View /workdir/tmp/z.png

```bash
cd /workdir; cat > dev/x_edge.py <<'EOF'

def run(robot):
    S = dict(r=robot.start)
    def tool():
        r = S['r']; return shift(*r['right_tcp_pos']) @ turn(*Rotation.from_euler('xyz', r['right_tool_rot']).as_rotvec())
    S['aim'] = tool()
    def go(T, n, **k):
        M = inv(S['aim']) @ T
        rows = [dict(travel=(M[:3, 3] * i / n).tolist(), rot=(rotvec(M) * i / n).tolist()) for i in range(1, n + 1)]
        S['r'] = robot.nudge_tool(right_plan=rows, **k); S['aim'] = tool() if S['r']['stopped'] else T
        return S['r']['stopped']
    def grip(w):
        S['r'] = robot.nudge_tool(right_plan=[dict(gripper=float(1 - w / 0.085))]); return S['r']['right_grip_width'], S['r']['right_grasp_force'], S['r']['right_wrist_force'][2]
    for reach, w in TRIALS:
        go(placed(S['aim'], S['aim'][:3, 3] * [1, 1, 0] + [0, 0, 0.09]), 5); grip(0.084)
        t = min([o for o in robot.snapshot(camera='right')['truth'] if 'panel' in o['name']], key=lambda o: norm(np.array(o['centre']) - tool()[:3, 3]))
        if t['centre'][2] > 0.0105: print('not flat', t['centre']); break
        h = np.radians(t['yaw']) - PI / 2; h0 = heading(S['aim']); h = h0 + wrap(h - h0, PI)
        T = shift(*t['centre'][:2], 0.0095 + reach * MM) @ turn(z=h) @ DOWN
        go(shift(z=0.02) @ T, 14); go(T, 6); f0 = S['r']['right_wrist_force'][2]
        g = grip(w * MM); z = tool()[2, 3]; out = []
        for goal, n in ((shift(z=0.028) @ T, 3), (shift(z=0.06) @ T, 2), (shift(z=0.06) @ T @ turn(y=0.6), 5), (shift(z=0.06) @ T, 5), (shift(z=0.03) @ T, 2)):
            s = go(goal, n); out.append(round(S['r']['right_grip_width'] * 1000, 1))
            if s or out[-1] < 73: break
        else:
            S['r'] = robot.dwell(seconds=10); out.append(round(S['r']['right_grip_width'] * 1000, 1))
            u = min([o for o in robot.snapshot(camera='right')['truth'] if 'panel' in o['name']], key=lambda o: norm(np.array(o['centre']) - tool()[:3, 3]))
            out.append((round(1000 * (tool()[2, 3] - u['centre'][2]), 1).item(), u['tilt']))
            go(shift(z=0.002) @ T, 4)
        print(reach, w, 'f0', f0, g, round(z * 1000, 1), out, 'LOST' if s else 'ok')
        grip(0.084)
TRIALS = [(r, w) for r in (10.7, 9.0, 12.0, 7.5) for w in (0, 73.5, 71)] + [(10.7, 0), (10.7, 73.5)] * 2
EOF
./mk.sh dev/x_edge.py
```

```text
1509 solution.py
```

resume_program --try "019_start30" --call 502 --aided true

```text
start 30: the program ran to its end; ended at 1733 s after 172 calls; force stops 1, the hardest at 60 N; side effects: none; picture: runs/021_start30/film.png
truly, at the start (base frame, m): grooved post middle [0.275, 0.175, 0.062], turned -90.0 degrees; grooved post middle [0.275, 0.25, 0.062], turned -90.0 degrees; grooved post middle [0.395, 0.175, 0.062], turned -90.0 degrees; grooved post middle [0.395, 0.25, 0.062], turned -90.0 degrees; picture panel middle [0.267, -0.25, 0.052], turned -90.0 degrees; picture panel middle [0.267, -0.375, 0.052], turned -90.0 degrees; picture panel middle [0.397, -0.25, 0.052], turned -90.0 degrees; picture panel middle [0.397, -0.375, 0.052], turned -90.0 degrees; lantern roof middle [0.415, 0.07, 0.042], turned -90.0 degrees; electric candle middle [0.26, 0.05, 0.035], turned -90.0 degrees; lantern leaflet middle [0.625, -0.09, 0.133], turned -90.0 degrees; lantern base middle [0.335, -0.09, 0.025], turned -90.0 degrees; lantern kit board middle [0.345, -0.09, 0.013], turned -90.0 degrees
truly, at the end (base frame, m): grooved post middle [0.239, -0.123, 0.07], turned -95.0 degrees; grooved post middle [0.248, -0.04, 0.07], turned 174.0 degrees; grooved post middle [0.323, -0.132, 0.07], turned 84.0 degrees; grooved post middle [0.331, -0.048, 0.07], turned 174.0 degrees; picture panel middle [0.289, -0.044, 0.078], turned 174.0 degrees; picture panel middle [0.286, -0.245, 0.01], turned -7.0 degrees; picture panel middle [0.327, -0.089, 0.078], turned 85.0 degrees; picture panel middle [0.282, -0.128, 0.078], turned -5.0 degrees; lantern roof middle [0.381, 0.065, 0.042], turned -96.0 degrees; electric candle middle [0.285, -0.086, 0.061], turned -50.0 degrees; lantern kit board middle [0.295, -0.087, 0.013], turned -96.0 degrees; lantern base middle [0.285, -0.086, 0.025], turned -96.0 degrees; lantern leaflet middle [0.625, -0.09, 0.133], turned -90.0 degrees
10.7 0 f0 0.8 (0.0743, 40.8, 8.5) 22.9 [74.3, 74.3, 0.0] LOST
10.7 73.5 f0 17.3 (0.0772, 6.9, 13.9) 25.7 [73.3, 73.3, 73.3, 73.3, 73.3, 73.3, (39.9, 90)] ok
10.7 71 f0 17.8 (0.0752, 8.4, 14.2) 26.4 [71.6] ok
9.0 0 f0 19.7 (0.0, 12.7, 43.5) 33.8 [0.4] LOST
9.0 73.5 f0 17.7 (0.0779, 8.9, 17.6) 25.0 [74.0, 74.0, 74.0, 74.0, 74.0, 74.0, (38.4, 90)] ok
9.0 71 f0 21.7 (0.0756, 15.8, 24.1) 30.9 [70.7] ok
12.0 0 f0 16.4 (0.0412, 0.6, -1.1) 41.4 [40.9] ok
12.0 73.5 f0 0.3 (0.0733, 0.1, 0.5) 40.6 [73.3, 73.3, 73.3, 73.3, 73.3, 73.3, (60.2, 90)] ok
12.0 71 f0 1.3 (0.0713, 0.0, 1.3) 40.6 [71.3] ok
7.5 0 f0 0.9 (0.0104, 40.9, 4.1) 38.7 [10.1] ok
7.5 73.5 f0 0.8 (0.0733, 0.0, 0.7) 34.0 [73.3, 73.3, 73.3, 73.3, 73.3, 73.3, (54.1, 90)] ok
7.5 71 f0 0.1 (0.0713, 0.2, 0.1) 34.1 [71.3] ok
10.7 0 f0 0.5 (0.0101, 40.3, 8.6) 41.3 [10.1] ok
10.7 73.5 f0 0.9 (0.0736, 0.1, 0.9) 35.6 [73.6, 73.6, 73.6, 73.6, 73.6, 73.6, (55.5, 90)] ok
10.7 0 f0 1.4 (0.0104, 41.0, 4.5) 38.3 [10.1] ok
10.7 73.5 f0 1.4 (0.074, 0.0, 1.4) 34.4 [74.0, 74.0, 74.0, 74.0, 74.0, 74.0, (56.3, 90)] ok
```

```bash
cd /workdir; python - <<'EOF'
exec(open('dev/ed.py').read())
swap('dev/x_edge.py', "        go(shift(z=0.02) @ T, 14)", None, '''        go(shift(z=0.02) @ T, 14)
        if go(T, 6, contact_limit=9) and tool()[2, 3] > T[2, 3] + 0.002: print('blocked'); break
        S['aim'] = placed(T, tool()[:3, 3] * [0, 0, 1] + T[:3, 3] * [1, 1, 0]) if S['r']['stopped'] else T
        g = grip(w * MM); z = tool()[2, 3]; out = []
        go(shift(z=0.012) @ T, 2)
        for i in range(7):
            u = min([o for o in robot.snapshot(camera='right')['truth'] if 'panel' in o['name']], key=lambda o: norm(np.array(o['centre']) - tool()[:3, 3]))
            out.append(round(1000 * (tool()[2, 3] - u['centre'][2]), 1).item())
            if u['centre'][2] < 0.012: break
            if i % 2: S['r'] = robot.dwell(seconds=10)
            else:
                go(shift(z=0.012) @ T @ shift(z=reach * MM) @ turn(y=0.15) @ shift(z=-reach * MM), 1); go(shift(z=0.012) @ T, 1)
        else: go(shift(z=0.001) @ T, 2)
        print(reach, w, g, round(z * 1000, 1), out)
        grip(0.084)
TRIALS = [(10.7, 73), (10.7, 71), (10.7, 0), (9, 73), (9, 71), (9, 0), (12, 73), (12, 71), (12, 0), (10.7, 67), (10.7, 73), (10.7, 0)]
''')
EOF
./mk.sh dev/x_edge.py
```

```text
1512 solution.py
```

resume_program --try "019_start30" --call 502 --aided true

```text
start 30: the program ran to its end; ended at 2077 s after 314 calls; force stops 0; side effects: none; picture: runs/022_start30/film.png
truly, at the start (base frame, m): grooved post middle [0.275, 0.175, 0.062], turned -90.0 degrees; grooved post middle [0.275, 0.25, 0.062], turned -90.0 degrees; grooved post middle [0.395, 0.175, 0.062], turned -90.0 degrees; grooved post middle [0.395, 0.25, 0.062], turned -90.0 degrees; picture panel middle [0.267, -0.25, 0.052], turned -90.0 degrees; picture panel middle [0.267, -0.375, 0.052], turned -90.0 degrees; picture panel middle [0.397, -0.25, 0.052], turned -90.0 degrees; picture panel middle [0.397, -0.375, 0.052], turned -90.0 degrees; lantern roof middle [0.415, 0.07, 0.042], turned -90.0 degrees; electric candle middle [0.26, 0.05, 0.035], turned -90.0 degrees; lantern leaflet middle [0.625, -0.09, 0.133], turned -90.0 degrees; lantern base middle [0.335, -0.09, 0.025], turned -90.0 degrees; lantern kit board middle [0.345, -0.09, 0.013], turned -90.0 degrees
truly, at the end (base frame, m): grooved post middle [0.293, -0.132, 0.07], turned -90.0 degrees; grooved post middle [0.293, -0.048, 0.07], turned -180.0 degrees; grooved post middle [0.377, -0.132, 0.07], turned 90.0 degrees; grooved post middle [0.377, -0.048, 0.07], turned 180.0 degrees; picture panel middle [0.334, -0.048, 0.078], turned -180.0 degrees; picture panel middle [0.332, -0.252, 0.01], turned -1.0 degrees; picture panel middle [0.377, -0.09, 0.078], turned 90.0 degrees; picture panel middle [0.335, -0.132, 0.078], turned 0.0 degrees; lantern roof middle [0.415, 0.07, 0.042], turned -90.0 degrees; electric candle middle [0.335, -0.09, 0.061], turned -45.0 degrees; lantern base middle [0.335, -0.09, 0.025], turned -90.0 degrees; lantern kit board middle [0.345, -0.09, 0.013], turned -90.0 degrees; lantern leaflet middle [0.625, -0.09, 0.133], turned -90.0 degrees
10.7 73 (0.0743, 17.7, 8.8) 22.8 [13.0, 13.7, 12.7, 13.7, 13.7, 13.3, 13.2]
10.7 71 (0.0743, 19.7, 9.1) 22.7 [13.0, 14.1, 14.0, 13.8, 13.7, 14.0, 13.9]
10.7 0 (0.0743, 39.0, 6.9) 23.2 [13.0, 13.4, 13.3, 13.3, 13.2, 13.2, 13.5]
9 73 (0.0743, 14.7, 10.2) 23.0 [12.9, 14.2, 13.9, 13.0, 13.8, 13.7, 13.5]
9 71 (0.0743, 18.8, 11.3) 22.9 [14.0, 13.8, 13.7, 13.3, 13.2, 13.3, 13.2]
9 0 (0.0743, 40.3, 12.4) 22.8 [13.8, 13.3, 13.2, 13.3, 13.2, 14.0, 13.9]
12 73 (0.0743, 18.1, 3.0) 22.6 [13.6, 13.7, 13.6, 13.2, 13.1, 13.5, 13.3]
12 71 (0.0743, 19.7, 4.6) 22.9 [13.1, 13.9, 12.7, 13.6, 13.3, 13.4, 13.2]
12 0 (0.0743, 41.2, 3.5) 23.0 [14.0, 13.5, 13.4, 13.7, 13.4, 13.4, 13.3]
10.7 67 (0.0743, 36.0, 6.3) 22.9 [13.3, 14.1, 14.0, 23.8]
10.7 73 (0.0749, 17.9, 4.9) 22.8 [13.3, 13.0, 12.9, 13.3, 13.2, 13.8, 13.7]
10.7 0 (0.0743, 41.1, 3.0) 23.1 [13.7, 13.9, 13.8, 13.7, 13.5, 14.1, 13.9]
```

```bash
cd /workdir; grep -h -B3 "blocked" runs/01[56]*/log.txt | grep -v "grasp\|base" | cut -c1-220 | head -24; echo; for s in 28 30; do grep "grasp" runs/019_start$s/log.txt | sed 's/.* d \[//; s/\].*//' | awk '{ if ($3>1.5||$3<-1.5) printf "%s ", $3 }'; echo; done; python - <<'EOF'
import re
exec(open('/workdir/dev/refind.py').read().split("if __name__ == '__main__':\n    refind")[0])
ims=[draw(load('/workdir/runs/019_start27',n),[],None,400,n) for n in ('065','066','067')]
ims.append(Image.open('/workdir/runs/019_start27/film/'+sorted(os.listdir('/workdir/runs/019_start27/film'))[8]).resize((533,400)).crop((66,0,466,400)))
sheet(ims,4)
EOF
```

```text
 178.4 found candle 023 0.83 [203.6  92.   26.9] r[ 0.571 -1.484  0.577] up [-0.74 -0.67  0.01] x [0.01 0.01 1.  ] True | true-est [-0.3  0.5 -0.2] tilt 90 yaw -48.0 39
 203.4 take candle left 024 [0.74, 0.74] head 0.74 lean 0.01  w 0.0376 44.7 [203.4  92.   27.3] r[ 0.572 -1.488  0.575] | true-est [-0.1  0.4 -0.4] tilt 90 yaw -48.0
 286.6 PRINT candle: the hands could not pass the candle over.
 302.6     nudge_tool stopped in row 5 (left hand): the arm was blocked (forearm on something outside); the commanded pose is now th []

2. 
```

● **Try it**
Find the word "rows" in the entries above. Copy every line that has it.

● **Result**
        rows = [dict(travel=(M[:3, 3] * i / n).tolist(), rot=(rotvec(M) * i / n).tolist()) for i in range(1, n + 1)]
        S['r'] = robot.nudge_tool(right_plan=rows, **k); S['aim'] = tool() if S['r']['stopped'] else T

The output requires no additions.